O propozycjach, jakie miało MSWiA, pisaliśmy w kwietniu. Największe zainteresowanie budziła informacja, jakoby od wiosny 2012 możliwa była jazda na dowód. W razie kontroli drogowej policjant wszelkie dane dotyczące ubezpieczenia i przeglądu pojazdu, punktów karnych kierowcy i kategorii prawa jazdy, jaką posiada, miałby znaleźć w komputerze. Wszystko to dzięki ustawie o Centralnej Ewidencji Kierowców i Centralnej Ewidencji Pojazdów.
Jednak Ministerstwo Skarbu Państwa, służby specjalne oraz ABW wypowiedziały się na temat takiego rozwiązania krytycznie, więc niskie jest prawdopodobieństwo, że system komputerowy zawita wkrótce do Polski.
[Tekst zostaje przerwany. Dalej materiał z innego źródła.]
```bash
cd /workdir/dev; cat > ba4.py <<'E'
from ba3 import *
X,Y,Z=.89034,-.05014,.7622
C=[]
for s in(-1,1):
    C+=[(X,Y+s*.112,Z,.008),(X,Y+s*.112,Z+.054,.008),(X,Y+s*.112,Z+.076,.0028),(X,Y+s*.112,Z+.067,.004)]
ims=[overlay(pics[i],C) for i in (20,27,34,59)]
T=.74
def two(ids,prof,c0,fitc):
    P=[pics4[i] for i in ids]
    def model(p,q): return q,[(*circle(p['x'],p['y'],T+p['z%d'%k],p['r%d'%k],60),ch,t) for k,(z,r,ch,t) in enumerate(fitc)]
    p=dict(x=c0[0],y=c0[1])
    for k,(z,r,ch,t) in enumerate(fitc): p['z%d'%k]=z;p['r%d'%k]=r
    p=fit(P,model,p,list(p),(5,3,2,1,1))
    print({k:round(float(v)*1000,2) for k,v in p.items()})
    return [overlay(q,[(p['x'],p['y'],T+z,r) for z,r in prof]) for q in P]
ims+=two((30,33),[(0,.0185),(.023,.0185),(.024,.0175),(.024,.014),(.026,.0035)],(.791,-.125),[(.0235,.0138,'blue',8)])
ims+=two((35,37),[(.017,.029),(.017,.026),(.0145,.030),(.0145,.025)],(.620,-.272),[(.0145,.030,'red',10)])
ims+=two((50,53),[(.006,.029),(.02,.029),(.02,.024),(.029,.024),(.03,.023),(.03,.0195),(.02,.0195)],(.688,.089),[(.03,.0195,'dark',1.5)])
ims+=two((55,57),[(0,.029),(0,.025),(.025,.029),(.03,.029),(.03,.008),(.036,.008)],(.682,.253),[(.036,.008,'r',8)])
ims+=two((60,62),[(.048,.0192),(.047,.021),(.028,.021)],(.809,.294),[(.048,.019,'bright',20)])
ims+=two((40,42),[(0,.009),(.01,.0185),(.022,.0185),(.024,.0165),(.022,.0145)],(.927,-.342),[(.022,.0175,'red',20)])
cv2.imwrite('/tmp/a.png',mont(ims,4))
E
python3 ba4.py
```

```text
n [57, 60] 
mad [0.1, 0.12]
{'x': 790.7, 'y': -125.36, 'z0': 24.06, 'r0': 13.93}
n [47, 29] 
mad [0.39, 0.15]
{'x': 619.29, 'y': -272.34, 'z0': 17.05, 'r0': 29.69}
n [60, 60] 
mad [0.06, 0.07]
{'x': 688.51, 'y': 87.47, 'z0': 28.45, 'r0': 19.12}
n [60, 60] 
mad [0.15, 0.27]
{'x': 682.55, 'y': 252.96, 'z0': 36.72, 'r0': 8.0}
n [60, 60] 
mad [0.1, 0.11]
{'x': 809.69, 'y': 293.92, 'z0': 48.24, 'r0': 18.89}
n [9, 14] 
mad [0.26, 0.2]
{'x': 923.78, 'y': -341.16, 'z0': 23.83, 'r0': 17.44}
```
Zdaniem urzędników, problem może pojawić się, gdy nie będzie już centralnego punktu wydawania dokumentów (obecnie PWPW SA), co może prowadzić do sytuacji, że ginąć będą blankiety, na których rejestrowane będą następnie pojazdy kradzione.
Jazda na dowód jest praktykowana w USA, podczas gdy w Wielkiej Brytanii policja na podstawie samego tylko numeru rejestracyjnego może odszukać w systemie wszystkie istotne informacje na temat pojazdu i jego właściciela.
Na razie nie wiadomo, czy pozostałe propozycje MSWiA zostały rozpatrzone pozytywnie i ile z nich ma szanse na rzeczywiste wejście w życie.